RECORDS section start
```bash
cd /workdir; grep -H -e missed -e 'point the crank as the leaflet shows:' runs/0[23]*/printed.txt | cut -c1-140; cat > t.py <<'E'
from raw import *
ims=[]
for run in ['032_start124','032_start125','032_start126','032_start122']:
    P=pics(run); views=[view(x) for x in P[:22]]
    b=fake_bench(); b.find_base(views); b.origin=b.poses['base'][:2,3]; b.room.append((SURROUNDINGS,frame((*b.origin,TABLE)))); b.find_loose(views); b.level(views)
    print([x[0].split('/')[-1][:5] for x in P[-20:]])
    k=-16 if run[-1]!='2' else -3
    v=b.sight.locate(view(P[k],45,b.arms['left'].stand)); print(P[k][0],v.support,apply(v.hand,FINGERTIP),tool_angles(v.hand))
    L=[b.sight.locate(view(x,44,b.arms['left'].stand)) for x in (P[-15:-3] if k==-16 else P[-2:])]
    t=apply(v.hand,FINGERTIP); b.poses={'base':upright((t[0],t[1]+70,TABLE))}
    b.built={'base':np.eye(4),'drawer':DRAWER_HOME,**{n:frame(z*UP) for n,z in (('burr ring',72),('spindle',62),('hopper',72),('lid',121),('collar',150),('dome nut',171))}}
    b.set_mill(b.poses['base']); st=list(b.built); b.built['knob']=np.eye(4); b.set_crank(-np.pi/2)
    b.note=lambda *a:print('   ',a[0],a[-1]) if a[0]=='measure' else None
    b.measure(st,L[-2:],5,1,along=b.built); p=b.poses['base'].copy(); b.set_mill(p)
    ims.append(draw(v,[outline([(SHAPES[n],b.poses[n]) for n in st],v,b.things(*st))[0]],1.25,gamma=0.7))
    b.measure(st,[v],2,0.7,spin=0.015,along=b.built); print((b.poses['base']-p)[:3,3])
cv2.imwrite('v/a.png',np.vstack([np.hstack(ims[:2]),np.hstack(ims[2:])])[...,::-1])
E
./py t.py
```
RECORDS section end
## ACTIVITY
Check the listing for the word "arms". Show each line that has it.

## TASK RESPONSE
    v=b.sight.locate(view(P[k],45,b.arms['left'].stand)); print(P[k][0],v.support,apply(v.hand,FINGERTIP),tool_angles(v.hand))
    L=[b.sight.locate(view(x,44,b.arms['left'].stand)) for x in (P[-15:-3] if k==-16 else P[-2:])]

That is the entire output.